Manifestos of all three fronts full of welfare schemes
Competitive populism seems to be the keyword for major political fronts in the State, going by their manifestos for the upcoming Assembly polls.
The thrust now is on promising schemes for the poor, senior citizens, women and children, patients, farmers, the homeless and differently-abled people, pensioners and home makers. The political parties here appear to be following the model of the Dravidian parties in Tamil Nadu, where free schemes are a given in any poll manifesto. Some economists, however, have raised questions about going gung-ho on welfare schemes without specifying details about resource mobilisation.
Opinions from people
Unlike earlier, the preparation of the poll manifestos itself was a public relations exercise for the Left Democratic Front (LDF) and the United Democratic Front (UDF) this time. Chief Minister Pinarayi Vijayan conducted district-level meetings with people from different walks of life and sought their opinions that could be included in the document. The UDF too held consultations with people before releasing its poll manifesto, and Shashi Tharoor, MP, was in charge of the process.

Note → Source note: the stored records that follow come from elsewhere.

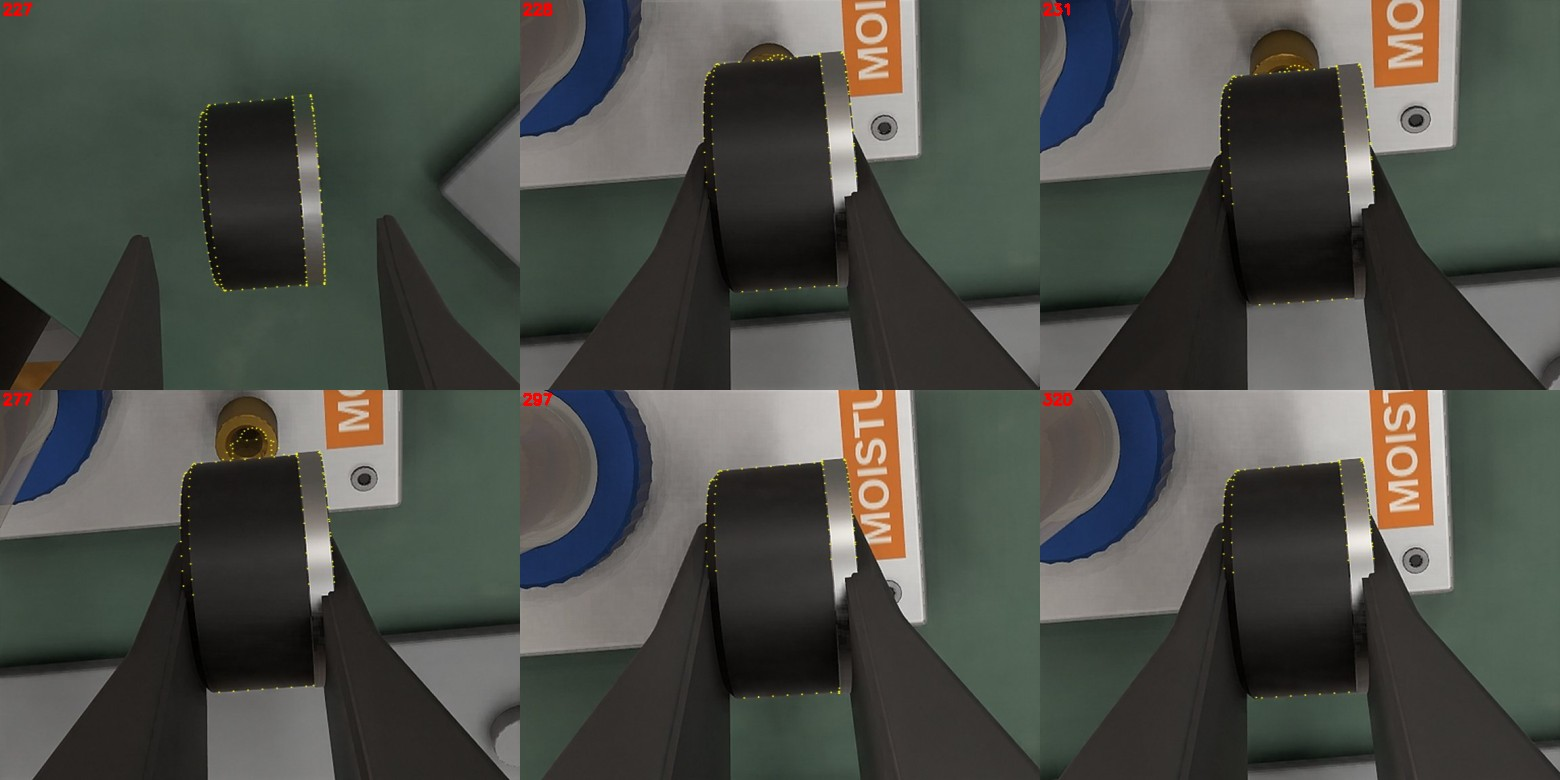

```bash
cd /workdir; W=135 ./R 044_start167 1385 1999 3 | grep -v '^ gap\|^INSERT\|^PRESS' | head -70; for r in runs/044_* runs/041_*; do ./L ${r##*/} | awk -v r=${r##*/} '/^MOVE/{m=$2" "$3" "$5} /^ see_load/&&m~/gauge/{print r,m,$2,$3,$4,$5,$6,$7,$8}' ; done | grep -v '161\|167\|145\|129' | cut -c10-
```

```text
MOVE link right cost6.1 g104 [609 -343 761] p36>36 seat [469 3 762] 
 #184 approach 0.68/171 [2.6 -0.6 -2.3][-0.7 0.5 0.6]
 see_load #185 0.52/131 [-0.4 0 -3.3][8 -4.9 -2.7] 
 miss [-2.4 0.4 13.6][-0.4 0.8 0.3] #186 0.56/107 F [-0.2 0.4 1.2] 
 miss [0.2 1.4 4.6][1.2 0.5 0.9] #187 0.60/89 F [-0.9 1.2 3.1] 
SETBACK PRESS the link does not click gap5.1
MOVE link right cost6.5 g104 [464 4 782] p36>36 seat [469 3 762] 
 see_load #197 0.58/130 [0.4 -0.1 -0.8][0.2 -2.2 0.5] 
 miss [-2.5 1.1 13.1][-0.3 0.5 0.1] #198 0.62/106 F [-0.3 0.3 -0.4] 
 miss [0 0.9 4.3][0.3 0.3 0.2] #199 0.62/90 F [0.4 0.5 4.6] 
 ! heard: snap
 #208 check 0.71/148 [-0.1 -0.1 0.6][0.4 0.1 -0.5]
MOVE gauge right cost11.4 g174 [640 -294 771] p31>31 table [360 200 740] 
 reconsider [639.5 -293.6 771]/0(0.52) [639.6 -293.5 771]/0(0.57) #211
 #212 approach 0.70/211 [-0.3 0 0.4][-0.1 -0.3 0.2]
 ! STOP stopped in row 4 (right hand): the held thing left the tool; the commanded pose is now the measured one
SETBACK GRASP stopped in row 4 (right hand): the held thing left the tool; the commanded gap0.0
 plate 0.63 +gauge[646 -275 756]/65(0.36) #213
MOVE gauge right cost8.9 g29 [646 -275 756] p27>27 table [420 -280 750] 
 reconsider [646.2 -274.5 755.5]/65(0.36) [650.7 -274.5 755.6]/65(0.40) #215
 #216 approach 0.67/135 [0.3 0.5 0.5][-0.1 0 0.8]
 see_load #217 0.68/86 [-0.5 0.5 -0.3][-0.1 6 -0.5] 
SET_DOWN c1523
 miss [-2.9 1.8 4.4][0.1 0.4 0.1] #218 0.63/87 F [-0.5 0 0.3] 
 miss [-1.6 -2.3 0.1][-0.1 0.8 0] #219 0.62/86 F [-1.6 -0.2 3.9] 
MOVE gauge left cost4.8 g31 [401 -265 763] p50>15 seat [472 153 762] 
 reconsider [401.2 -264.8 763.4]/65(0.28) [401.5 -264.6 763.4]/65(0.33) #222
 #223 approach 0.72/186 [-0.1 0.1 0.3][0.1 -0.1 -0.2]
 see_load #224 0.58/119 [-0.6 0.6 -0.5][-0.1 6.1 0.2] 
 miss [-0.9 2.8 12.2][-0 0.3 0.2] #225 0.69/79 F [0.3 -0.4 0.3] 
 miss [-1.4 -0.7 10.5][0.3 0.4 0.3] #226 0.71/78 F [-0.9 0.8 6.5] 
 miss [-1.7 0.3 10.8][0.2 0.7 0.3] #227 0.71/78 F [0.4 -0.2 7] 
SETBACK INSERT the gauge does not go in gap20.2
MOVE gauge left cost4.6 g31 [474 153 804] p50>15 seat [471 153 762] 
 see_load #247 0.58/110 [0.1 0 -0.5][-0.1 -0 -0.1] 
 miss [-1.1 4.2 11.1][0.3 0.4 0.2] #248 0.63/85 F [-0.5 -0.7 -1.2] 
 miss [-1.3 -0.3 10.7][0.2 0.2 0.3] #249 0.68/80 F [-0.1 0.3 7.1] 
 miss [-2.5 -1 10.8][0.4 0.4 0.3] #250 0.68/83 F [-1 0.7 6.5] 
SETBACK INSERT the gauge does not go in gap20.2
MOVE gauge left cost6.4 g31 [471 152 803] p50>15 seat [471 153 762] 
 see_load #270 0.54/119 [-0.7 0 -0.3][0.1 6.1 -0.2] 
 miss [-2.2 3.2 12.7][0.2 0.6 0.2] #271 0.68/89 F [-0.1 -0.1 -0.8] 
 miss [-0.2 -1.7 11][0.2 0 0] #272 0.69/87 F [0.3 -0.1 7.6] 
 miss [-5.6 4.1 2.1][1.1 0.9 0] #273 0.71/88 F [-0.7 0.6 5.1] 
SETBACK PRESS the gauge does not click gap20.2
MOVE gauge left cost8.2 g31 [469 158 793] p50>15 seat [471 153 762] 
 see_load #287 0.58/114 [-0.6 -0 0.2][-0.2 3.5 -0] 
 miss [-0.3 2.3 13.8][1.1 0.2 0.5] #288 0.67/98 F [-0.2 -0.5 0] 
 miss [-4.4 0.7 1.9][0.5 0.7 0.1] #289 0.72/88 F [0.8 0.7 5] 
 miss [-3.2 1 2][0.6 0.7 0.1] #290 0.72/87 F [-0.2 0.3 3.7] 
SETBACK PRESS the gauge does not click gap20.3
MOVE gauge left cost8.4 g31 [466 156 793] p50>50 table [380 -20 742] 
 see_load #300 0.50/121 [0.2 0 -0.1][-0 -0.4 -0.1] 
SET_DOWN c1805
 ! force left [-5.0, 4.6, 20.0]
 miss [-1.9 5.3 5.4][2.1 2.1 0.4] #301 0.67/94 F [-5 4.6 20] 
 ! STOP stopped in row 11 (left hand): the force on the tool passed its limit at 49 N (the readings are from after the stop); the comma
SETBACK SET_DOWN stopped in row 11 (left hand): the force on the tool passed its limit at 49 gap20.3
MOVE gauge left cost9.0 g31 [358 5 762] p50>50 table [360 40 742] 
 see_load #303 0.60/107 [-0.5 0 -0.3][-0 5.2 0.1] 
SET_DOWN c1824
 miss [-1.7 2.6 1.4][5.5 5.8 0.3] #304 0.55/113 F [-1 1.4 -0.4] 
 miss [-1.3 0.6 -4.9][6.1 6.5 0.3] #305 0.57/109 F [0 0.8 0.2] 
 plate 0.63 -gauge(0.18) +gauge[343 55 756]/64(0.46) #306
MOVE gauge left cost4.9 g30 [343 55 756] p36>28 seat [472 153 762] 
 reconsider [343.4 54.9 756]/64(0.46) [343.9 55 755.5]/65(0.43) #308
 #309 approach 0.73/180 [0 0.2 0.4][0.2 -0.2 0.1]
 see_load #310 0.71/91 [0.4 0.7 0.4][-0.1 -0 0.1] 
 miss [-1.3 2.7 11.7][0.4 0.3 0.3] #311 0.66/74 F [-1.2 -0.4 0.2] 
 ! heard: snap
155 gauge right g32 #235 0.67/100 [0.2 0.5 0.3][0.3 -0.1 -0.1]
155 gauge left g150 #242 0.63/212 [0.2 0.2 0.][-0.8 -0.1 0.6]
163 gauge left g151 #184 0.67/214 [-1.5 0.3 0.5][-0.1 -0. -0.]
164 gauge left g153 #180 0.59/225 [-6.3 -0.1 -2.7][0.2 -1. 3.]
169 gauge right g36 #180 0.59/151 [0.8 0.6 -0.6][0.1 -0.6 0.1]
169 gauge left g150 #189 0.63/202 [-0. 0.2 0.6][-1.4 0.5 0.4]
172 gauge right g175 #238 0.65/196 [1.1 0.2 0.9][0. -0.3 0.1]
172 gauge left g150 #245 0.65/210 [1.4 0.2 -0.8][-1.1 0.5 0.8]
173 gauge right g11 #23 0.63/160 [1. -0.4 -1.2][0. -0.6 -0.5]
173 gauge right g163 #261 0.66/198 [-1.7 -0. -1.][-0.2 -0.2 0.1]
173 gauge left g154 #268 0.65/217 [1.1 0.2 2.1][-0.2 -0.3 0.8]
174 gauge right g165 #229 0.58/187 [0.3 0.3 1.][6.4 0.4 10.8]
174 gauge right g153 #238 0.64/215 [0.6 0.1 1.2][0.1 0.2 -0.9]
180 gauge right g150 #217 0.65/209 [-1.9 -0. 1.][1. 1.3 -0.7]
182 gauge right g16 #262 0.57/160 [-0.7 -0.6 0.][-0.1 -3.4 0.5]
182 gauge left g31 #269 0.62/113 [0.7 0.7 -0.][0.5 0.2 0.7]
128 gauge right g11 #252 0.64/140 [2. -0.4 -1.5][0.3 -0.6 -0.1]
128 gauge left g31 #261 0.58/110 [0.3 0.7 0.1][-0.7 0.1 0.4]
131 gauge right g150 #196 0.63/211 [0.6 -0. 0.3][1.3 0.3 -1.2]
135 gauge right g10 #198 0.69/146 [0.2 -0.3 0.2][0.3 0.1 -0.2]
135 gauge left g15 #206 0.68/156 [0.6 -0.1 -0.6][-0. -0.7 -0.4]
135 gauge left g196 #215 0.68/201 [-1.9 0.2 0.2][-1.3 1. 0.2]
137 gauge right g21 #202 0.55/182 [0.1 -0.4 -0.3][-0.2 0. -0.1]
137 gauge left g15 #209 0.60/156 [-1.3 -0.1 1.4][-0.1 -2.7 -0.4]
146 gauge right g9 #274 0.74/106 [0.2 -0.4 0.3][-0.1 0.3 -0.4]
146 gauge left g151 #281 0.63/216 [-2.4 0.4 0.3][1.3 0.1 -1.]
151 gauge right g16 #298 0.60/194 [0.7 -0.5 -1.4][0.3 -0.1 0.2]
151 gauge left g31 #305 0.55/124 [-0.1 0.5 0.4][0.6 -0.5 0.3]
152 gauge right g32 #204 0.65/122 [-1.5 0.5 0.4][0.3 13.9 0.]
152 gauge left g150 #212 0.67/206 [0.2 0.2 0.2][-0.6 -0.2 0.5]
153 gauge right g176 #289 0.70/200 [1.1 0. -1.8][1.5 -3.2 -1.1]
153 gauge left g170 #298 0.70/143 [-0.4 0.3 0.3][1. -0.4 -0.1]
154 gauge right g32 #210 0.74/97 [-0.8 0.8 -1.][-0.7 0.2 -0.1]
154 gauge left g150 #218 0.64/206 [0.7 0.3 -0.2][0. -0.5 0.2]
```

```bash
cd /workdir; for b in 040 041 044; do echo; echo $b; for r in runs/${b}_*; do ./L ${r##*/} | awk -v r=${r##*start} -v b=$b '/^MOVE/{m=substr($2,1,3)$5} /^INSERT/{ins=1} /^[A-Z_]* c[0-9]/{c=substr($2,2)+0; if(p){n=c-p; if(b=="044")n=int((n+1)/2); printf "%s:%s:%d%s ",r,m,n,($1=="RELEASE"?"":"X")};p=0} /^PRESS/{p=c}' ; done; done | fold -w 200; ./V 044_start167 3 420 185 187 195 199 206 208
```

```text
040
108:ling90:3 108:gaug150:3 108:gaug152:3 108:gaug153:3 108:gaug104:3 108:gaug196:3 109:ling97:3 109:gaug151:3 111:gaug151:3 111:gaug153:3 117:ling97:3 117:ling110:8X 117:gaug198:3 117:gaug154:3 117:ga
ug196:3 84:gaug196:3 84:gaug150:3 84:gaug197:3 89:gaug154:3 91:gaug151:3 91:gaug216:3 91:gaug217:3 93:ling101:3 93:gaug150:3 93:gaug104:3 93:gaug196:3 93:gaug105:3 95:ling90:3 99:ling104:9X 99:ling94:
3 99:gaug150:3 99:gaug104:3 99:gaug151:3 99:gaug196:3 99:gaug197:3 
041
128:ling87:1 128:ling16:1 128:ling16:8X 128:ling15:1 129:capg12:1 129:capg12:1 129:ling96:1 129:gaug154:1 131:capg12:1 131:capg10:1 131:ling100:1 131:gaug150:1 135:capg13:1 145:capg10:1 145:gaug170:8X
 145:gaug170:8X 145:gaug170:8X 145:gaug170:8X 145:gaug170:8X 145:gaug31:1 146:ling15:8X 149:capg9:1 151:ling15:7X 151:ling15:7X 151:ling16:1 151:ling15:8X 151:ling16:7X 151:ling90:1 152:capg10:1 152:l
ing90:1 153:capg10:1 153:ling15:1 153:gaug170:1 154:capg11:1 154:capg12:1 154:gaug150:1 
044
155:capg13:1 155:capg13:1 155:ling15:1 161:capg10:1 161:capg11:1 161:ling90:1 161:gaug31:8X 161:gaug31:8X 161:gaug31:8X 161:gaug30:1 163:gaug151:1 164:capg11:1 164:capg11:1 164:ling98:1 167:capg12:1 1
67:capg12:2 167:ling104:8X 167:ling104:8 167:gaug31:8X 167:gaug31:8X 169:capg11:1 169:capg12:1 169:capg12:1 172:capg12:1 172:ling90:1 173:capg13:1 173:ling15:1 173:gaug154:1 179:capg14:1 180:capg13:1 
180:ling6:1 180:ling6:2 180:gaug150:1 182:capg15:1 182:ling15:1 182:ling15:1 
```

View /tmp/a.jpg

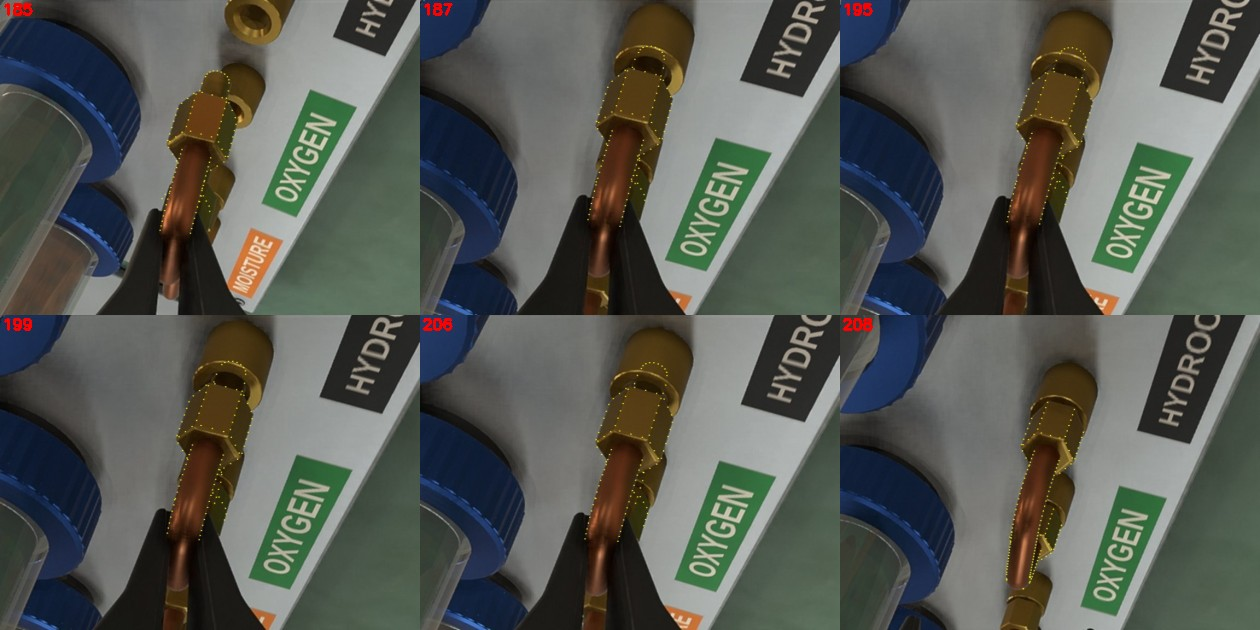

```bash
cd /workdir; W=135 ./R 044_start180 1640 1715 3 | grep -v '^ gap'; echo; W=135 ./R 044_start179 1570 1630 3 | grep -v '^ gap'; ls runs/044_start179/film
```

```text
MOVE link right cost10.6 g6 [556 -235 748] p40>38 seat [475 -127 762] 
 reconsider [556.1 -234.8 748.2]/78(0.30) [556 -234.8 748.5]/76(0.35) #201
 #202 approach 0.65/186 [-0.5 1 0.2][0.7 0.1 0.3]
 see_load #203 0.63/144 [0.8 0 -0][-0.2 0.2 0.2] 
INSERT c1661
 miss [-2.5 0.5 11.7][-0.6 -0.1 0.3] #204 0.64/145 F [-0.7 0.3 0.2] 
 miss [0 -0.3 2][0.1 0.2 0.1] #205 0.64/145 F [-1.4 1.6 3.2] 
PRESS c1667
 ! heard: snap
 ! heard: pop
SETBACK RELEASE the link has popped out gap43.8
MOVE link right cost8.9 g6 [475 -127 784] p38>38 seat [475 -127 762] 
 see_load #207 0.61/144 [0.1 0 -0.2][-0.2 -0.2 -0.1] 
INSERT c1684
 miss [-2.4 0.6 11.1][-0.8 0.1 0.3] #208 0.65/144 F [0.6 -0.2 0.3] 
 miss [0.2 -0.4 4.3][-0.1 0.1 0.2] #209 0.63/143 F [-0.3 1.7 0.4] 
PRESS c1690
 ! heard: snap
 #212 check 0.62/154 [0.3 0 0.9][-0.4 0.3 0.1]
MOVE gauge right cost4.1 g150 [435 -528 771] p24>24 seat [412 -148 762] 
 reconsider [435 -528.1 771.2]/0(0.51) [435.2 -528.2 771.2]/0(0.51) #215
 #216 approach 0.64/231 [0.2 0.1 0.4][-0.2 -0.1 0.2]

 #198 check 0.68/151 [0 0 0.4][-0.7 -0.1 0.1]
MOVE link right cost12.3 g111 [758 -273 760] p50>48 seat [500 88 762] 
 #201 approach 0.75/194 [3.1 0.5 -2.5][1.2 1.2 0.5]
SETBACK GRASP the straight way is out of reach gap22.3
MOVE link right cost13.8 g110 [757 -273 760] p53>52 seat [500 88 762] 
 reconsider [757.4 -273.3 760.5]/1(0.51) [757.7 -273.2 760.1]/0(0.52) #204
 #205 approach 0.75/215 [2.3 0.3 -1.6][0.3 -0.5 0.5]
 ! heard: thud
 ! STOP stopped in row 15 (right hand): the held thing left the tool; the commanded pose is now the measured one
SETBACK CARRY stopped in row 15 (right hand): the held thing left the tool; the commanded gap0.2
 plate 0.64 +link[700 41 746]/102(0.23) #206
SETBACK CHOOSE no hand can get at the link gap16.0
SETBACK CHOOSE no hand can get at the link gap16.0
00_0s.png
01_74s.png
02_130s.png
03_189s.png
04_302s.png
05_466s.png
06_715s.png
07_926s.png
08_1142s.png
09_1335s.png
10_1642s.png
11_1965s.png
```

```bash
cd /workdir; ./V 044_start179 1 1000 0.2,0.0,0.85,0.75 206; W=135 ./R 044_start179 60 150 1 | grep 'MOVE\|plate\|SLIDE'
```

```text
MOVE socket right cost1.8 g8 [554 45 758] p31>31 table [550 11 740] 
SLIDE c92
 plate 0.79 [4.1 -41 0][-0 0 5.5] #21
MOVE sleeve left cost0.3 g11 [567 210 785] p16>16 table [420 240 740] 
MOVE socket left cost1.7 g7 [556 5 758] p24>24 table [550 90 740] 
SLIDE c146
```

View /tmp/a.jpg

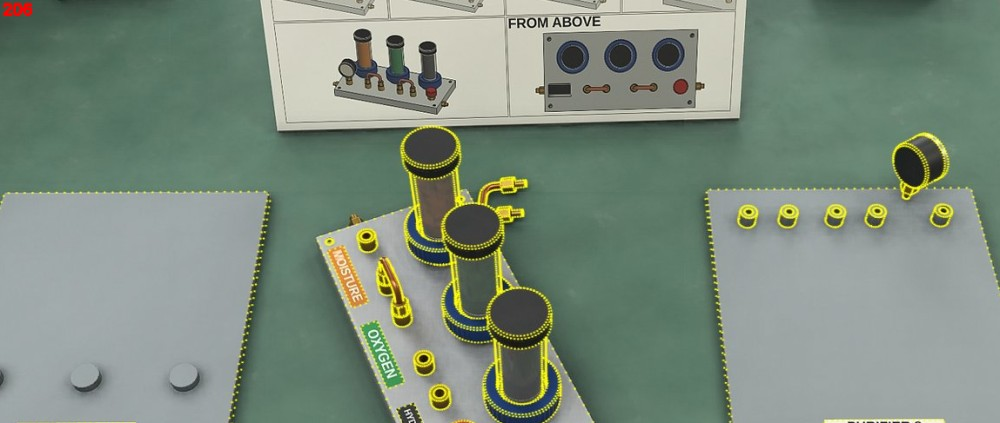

It was the LDF which first hit the trail with its manifesto seeking to increase the social welfare pension from ₹1,600 to ₹2,500 in five years. A pension scheme was proposed for homemakers from poor families. The LDF also promised to prepare a list of extremely poor families and offered financial help in the range of ₹1 lakh and ₹15 lakh for 45 lakh units among them. It sought to implement home delivery services for senior citizens and a survey for them as well. The LDF promised land and houses for all the landless people, including those from the Scheduled Castes, and proposed to construct five lakh dwellings in five years. All the Scheduled Tribe families were promised an acre each.
Not to be left behind, the UDF too promised to implement its Nyuntam Aay Yojna (NYAY) scheme that ensures ₹6,000 a month for poor families and said the social welfare pension would be hiked to ₹3,000. The Congress-led coalition proposed a monthly pension of ₹2,000 for homemakers in the 40-60 age group and those excluded in the NYAY scheme. A special commission was promised for the senior citizens, and a special cell to probe into the crime against women and children. The UDF too sought to build five lakh houses for the homeless, and promised health insurance for all, along with writing off the debts of bed-ridden patients as well as those with 80% disabilities.
The poll manifesto released by the National Democratic Alliance too has welfare promises, including social welfare pension of ₹3,500, jobs for at least one member of each family with a monthly salary of ₹20,000, six LPG refills for free for below poverty line families and ₹5,000 for bed-ridden patients among them. It has proposed a ‘Karanavar Mission’ for the welfare of senior citizens.
With the campaign reaching a crescendo in the coming days, the impact of these promises on the voting choices of the electorate will be something to watch out for.